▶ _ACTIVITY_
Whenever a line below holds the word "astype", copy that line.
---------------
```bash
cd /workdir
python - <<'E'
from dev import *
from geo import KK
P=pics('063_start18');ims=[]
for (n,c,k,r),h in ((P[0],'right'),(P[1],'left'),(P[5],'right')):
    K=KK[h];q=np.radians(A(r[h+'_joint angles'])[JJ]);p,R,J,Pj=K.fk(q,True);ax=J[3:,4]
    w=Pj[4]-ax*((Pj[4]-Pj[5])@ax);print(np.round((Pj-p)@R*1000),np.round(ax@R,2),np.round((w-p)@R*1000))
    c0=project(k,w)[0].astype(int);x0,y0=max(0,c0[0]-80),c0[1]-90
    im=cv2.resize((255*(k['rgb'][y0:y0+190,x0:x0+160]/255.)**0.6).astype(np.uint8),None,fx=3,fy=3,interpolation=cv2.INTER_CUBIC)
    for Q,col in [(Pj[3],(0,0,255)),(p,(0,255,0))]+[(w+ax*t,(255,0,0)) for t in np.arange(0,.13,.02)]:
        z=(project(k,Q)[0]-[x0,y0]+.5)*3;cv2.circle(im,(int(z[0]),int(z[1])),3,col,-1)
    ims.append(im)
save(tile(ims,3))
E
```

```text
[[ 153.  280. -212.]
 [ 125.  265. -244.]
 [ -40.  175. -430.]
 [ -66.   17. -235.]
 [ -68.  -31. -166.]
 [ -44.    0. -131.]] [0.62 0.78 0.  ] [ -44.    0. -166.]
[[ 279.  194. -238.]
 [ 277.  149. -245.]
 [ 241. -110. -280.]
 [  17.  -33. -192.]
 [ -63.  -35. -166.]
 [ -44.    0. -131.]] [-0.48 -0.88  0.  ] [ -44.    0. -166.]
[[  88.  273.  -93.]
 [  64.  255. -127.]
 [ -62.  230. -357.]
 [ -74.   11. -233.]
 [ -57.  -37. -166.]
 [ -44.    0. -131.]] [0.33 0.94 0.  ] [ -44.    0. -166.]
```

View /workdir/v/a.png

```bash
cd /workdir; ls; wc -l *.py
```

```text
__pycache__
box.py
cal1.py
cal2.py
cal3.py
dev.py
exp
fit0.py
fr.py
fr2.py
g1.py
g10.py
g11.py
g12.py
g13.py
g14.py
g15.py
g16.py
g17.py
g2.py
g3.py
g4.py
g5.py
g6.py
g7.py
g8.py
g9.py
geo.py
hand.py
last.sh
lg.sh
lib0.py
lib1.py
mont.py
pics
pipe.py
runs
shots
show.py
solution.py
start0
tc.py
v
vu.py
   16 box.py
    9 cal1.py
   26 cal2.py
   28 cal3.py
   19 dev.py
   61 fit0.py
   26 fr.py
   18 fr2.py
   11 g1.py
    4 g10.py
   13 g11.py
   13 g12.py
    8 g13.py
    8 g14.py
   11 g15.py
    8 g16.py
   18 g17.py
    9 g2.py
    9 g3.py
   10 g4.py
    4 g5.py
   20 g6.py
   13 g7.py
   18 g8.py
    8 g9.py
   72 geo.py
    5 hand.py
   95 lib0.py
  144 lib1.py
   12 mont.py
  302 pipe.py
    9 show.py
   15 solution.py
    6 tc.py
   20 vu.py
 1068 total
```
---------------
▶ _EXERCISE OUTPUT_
    c0=project(k,w)[0].astype(int);x0,y0=max(0,c0[0]-80),c0[1]-90
    im=cv2.resize((255*(k['rgb'][y0:y0+190,x0:x0+160]/255.)**0.6).astype(np.uint8),None,fx=3,fy=3,interpolation=cv2.INTER_CUBIC)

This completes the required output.